Which is why it can hallucinate, because the equation it was working with in the prediction produced the incorrect probability of what word was needed next.

3 months ago | Likes 5 Dislikes 1

It's not even really "incorrect" probability, since the weighting and prediction isn't based on factuality, but sounding plausibly human. One way to think of it is that the LLM is CONSTANTLY hallucinating, it's always making up what it's saying with zero regard for factuality, and the fact that it's factually correct sometimes is a coincidence due to it being trained on a ton of factually correct text.

3 months ago | Likes 2 Dislikes 0

It's basically just doing math for how often words appear after the prior word.
And then weighs the words before that word for how often both words come before it and so on for a set distance depending on the AI's algorithm.
And the weighting starts from the prompt the user writes. That prompt is what initiates the equation. And it uses its training data to work to calculate how often words come after each other.
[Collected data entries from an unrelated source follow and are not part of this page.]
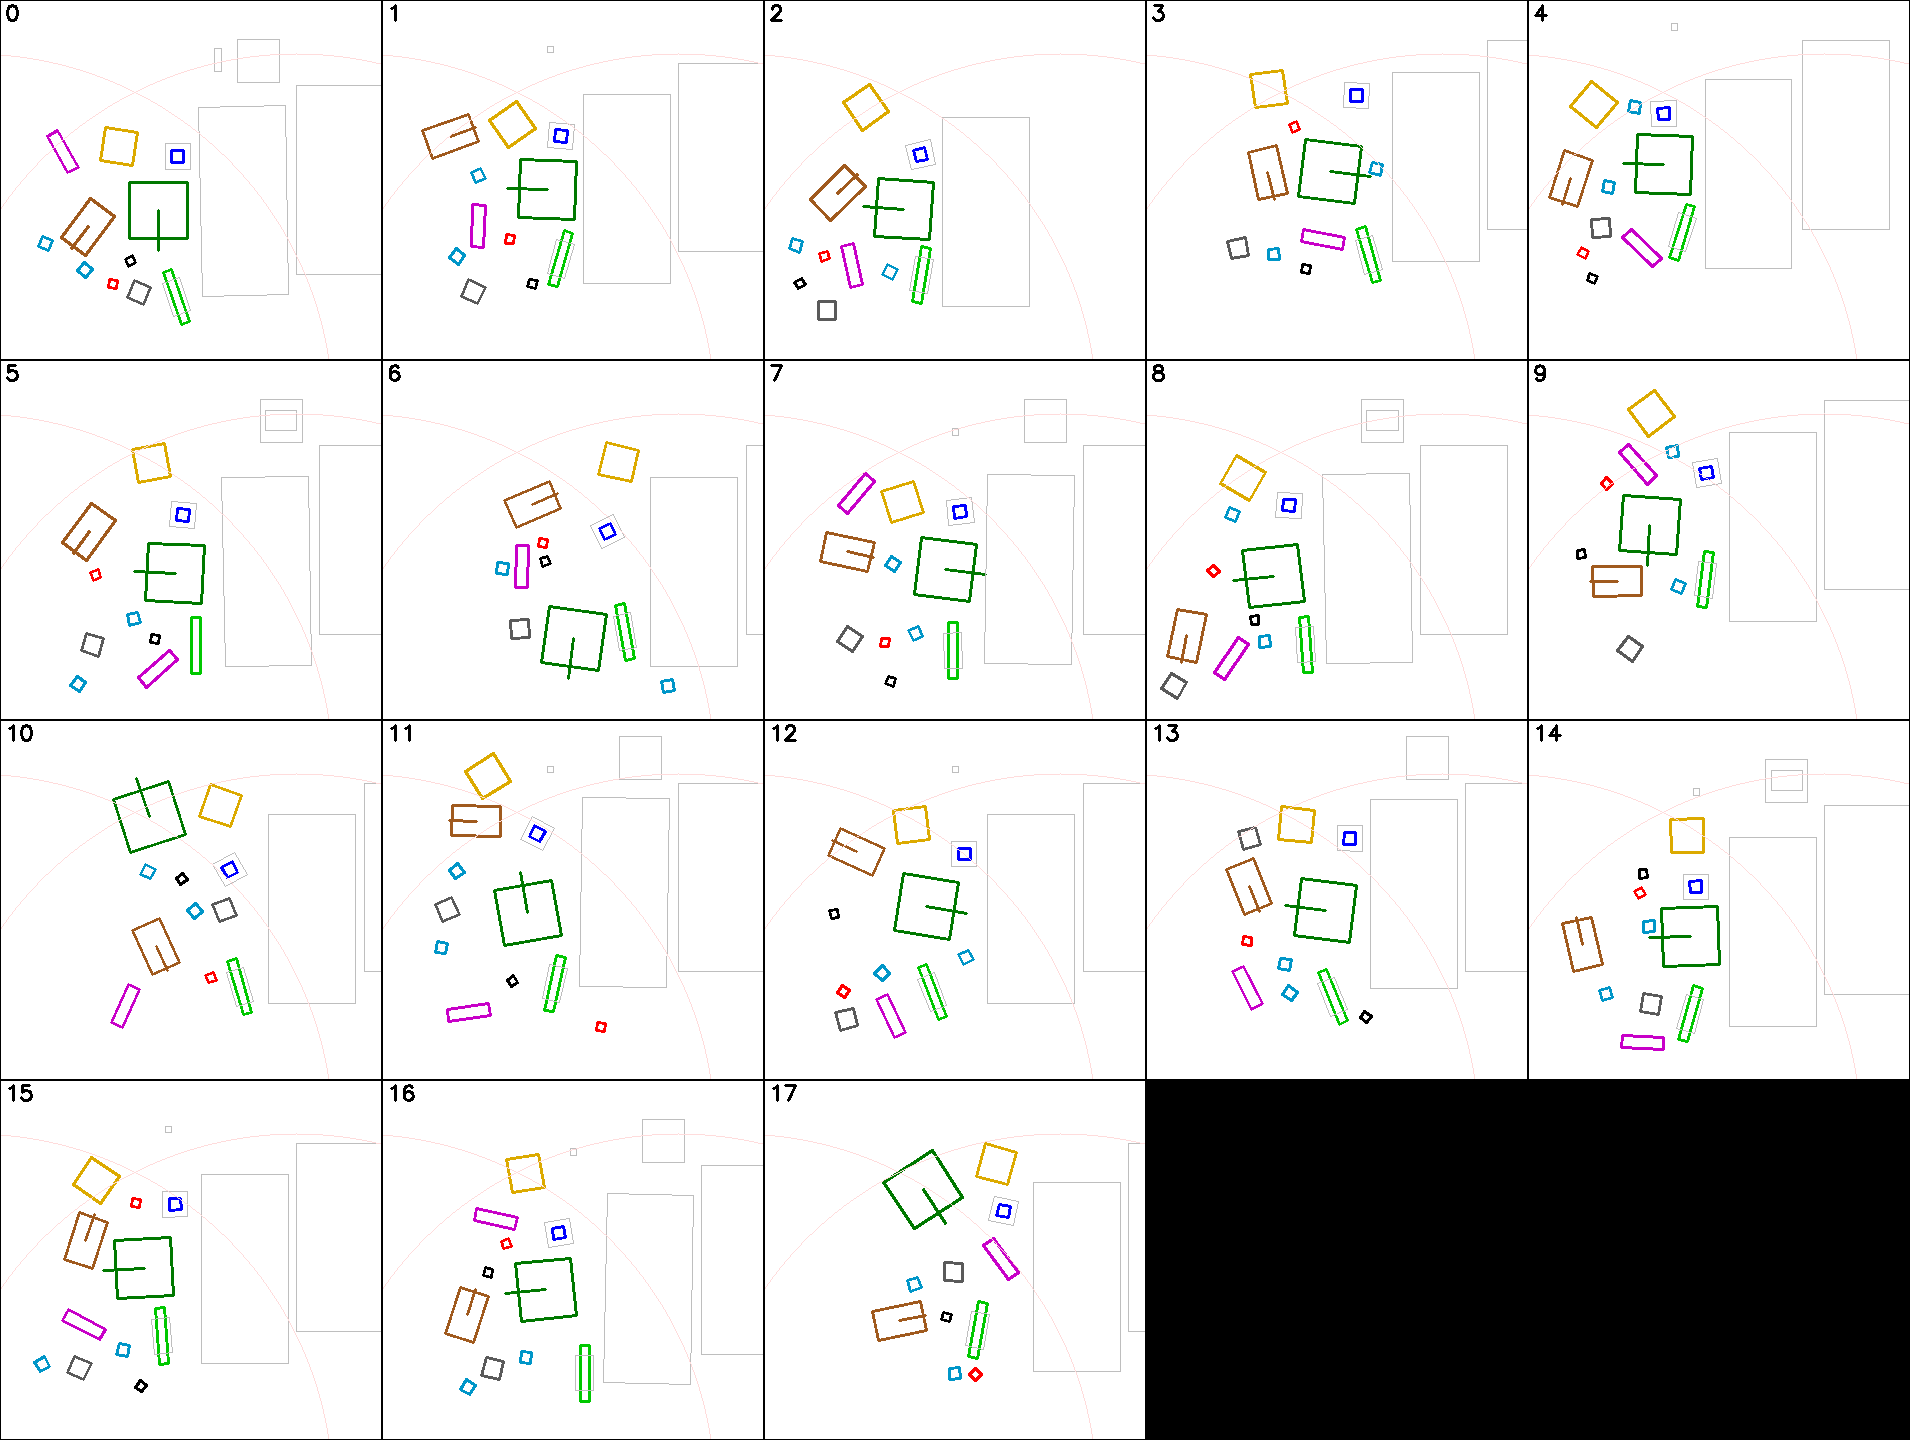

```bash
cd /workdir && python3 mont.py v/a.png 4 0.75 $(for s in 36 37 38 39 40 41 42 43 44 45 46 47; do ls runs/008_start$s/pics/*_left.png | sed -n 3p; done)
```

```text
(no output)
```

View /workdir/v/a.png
3 months ago | Likes 1 Dislikes 1

It's important to note that it doesn't actually "start" with the user prompt. There's the "system prompt" that's hidden from the user that's actually at the start, and the LLM is ingesting the entire chat history (and possibly previous chats with the user) to generate the next string of text.

3 months ago | Likes 1 Dislikes 0

When I hear bosses and superiors saying shit like this, makes me wanna go:

3 months ago | Likes 57 Dislikes 0

Weird you would call someone so stupid "superior", what does that make you?

3 months ago | Likes 2 Dislikes 41

Here's how you make your point without being a douche: "They aren't your superiors...they just outrank you"

3 months ago | Likes 9 Dislikes 0

...someone who understands words have multiple meanings???

3 months ago | Likes 15 Dislikes 0

A person in an inferior position in the corporate hierarchy?